Hi ya'll I know I haven't wrote much, but this is my first msgs from my BB Curve! I can write a lot more on my phone now, meaning I don't have to wait till I come home to write my thoughts, which I probably forget! Lol.

Anyway see you often, see you soon!
Sent via BlackBerry from T-Mobile

Thursday, July 17, 2008

IDK

i'm so damn lost you...you know the type of lost where don't recognize nothing around you including yourself? and its dark...so,so dark here. whatever this place is it host is loneliness himself.

I lost my job,my drive and passion...i lost my job the same week me and my wifey had our first fight and the same week i got another eviction notice.

and the sad part about this i saw it all coming...to the detail and yet i'm still very much confused. my life has turned in to a tragic accident that you watch almost in slow motion on the side of the road. how did i get so deep and lost in this place?

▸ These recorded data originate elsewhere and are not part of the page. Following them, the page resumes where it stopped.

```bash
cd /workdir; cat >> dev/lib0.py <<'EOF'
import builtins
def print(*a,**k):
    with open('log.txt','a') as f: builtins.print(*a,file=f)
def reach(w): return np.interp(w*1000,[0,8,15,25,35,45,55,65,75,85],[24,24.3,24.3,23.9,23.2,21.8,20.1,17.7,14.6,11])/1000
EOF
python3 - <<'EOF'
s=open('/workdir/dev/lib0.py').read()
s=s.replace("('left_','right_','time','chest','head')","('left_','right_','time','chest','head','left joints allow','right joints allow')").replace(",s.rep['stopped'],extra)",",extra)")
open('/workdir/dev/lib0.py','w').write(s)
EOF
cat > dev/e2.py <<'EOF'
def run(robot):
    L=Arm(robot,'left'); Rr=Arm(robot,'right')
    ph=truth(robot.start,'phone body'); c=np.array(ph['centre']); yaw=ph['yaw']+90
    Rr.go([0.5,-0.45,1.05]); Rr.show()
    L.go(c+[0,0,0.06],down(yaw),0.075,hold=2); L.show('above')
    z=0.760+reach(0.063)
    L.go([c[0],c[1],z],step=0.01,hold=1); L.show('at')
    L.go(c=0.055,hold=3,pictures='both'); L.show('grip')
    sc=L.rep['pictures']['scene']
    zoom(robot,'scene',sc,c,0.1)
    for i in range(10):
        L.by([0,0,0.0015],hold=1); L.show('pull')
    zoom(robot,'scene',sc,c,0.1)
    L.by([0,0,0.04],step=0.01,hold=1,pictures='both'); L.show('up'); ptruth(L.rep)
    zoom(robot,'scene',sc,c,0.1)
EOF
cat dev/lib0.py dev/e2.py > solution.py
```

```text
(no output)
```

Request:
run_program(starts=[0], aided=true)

i don't know ya'll this is a tuff one....

you know i haven't cried yet? weird i know but not one tear...i almost wish i would cry to let it all wash away...instead its the extreme weight that is sitting on my heart...no deeper than that my soul.

i don't know...that is all i keep telling myself , i don't know *DEEP SIGH*


oh my blackberry curve is here...a 250.00 phone with a 20.00 package X 2, b/c Alud got one two...no job, eviction notice and 540.00 phones...wow

Friday, July 11, 2008

I Think I Can...I Think I Can, CHOO CHOO!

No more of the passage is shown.